Page 12 of The Sleepwalkers


  At this point the method and style of this narrative will change. The emphasis will shift from the evolution of cosmic ideas to the individuals who were chiefly responsible for it. At the same time, we plunge into a new landscape under a different climate: the Renaissance of the fifteeenth century. The sudden transition will leave certain gaps in continuity; these will be filled in as the occasion arises.

  However, the first of the pioneers of the new era did not belong to it, but to the old one. Though born into the Renaissance, he was a man of the Middle Ages: haunted by its anxieties, ridden with its complexes, a timid, conservative cleric, who started the revolution against his will.

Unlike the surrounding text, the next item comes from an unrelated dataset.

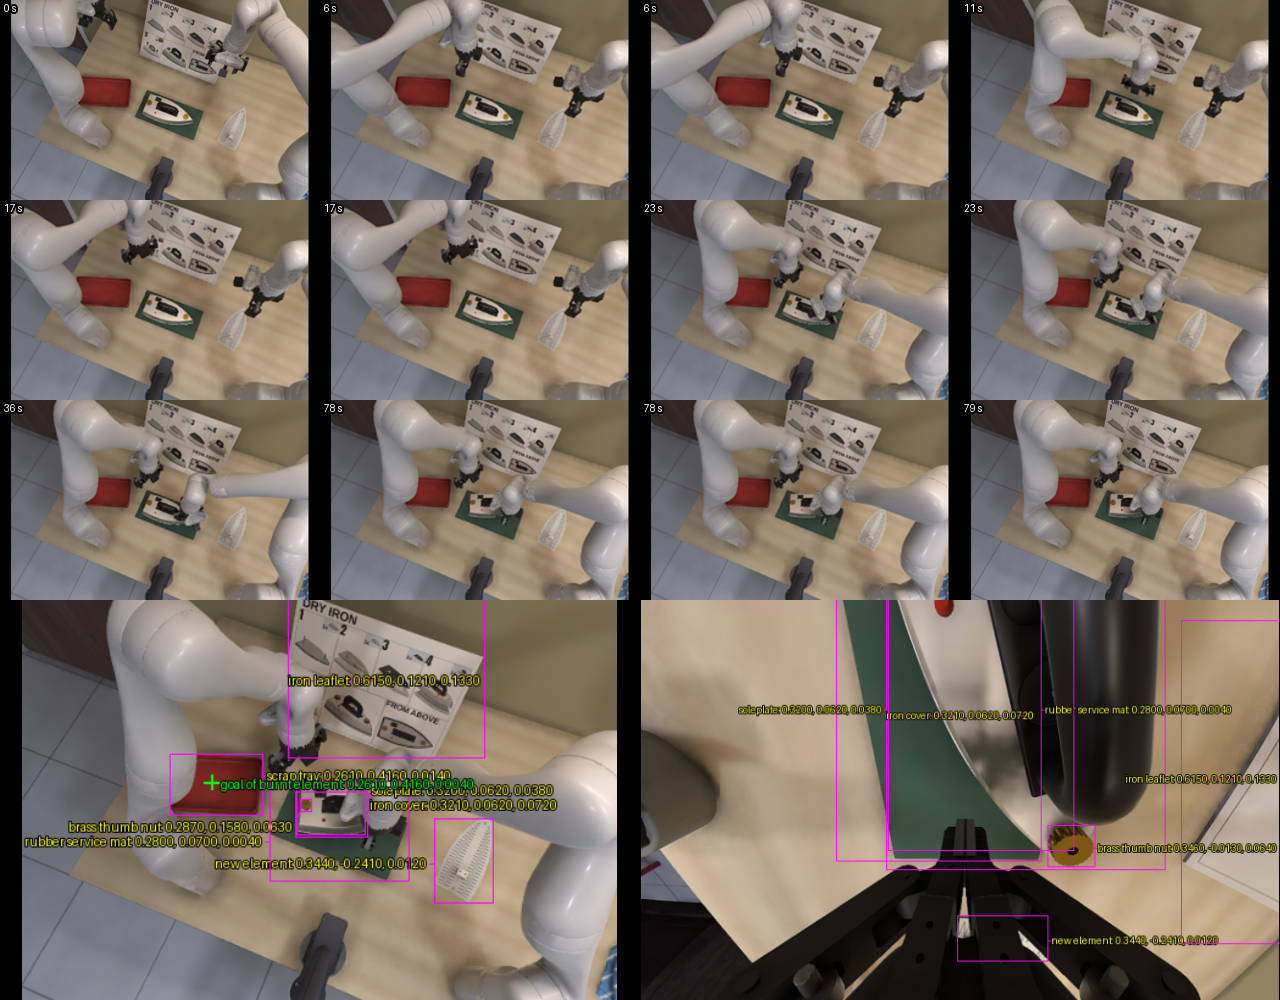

  CHRONOLOGICAL TABLE TO PART TWO

  PART THREE THE TIMID CANON

  I THE LIFE OF COPERNICUS

  1. The Mystifier

  ON 24 May, 1543, Canon Nicolas Koppernighk, 1 by his Latin name Copernicus, was dying of a haemorrhage of the brain. He had reached the age of three score years and ten, and had published only one scientific work, which he knew to be unsound: On the Revolutions of the Heavenly Spheres 2. He had delayed publishing his theory for some thirty years; the first completed copy of it arrived from the printers a few hours before his death. It was placed on his bed, so that he could handle it. But by then the Canon's mind was wandering, and he could not comment on the anonymous preface to the book, which told the reader that its contents need not be regarded as true, or even as probable. Thus posterity never knew for certain whether Canon Koppernigk had authorized that preface, and whether he really believed in his system or not.

  The room where the Canon was dying was in the north-west tower of the fortified wall surrounding the Cathedral hill of Frauenburg in East Prussia, on the outskirts of civilized Christendom. He had lived in that tower for thirty years. It was three storeys high: from the second floor a small door led out onto a platform on top of the wall. It was a grim and forbidding place, but it gave Canon Nicolas an open view over the Baltic Sea to the north and west, the fertile plain to the south, and of the stars at night.

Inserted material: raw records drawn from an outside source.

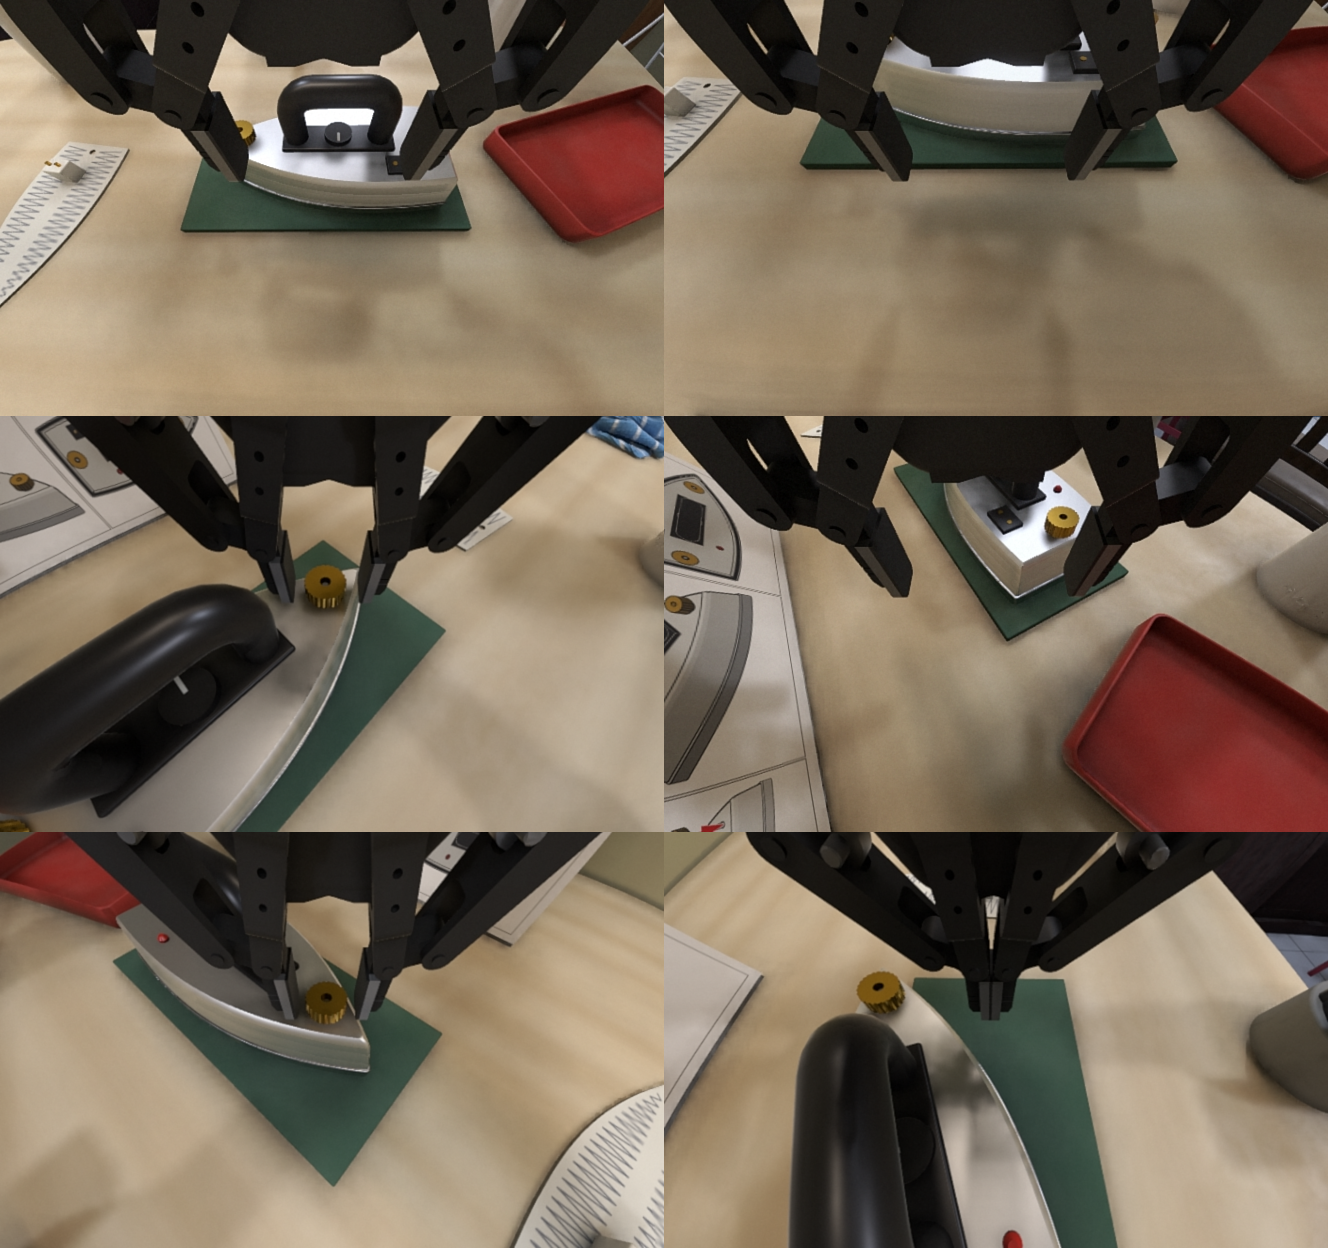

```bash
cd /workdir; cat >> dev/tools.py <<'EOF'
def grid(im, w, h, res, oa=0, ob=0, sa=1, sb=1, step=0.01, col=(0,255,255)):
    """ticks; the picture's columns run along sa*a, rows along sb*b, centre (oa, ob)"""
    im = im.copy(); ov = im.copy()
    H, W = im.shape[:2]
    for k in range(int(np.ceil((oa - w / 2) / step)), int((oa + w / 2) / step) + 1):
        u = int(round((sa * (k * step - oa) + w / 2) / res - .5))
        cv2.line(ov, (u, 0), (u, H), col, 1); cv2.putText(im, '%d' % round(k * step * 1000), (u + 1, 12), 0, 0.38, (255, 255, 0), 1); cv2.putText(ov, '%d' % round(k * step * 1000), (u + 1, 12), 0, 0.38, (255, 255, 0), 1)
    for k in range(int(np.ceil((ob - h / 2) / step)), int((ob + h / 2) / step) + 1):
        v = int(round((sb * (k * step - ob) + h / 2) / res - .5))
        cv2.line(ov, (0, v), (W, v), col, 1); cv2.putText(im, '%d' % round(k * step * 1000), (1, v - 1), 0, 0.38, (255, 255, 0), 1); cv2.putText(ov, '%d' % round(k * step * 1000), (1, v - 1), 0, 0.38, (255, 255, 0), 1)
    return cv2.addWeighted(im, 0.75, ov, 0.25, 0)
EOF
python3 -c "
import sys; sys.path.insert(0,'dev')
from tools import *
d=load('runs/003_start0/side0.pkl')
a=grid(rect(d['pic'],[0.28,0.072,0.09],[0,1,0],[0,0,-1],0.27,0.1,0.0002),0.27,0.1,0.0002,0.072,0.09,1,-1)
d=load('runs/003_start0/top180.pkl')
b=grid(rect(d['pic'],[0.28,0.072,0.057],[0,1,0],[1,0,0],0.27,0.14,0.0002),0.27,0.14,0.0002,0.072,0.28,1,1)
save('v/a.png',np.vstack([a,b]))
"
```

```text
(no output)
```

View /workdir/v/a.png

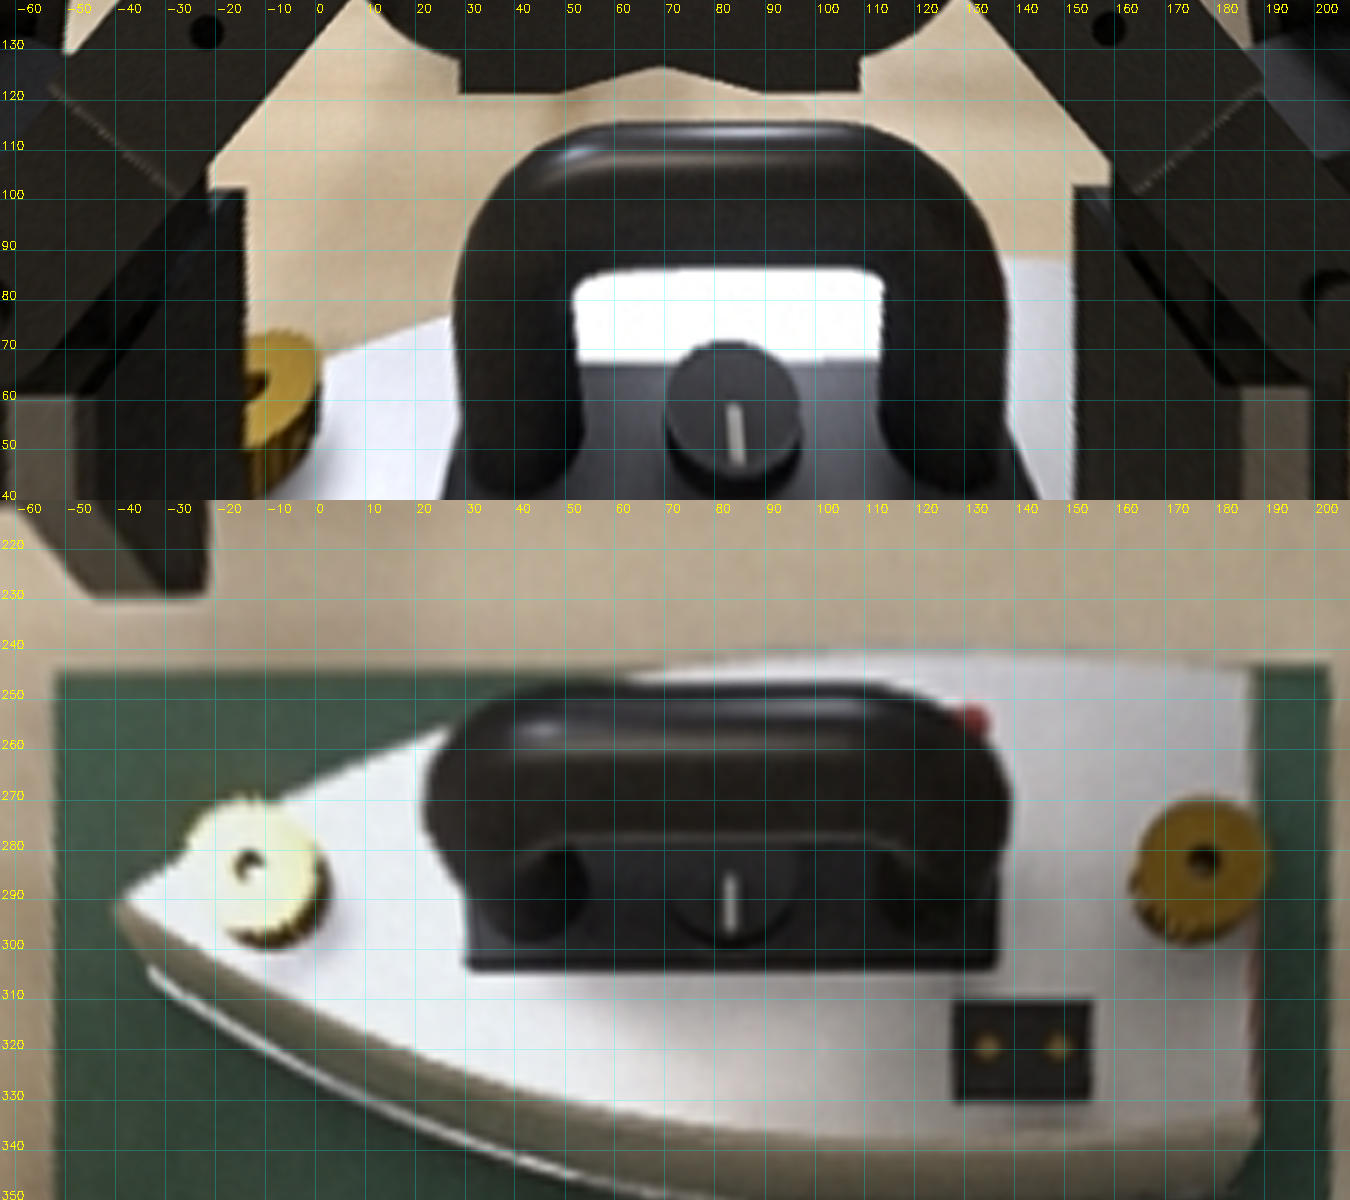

  Between the town and the sea stretched a fresh-water lagoon, three or four miles wide and some fifty miles long – a famous landmark of the Baltic coast, known as the Frisches Haff. But in the Book of the Revolutions the Canon insisted on calling it the Vistula. In one of his asides, he remarked enviously that the astronomers of Alexandria"were favoured by a serene sky, for the Nile, according to their reports, does not exhale such vapours as the Vistula does hereabouts." 3 Now, the Vistula falls into the sea at Danzig, forty-two miles to the west of Frauenburg; and the Canon, who had lived in these parts nearly all his life, knew perfectly well that the vast expanse of water under his tower was not the Vistula but the Frisches Haff, which in German means "fresh lake". It was a curious mistake to be made by a man dedicated to scientific precision – and who, incidentally, had been commissioned to make a geographical map of the region. The same mistake is repeated in another passage of the Book of the Revolutions: in the chapter "On the Longitudinal Places and Anomalies of the Moon" it is said that "all the foregoing observations refer to the meridian of Cracow, since most of these were made from Frauenburg, on the estuary of the Vistula, which lies on the same meridian." 4 But Frauenburg lies neither on the estuary of the Vistula, nor on the meridian of Cracow.

  Posterity had such faith in the precision and trustworthiness of Canon Koppernigk's statements, that a number of scholars blandly transferred Frauenburg down to the Vistula, and as late as 1862, a German encyclopaedia did the same. 5 The foremost of his biographers, Herr Ludwig Prowe, mentioned this puzzle in a single footnote. 5A Herr Prowe thought the Canon wanted to help readers of his book to locate Frauenburg by displacing it to the shore of a well-known river; and this explanation was taken over by others who wrote after him. But it misses the point. For in the casual remark about the noxious vapours the Canon was clearly not concerned with giving locational clues; and in the second remark, which indeed purports to locate his observatory for other astronomers, a matter which requires utmost precision, the displacement of forty miles was preposterously misleading.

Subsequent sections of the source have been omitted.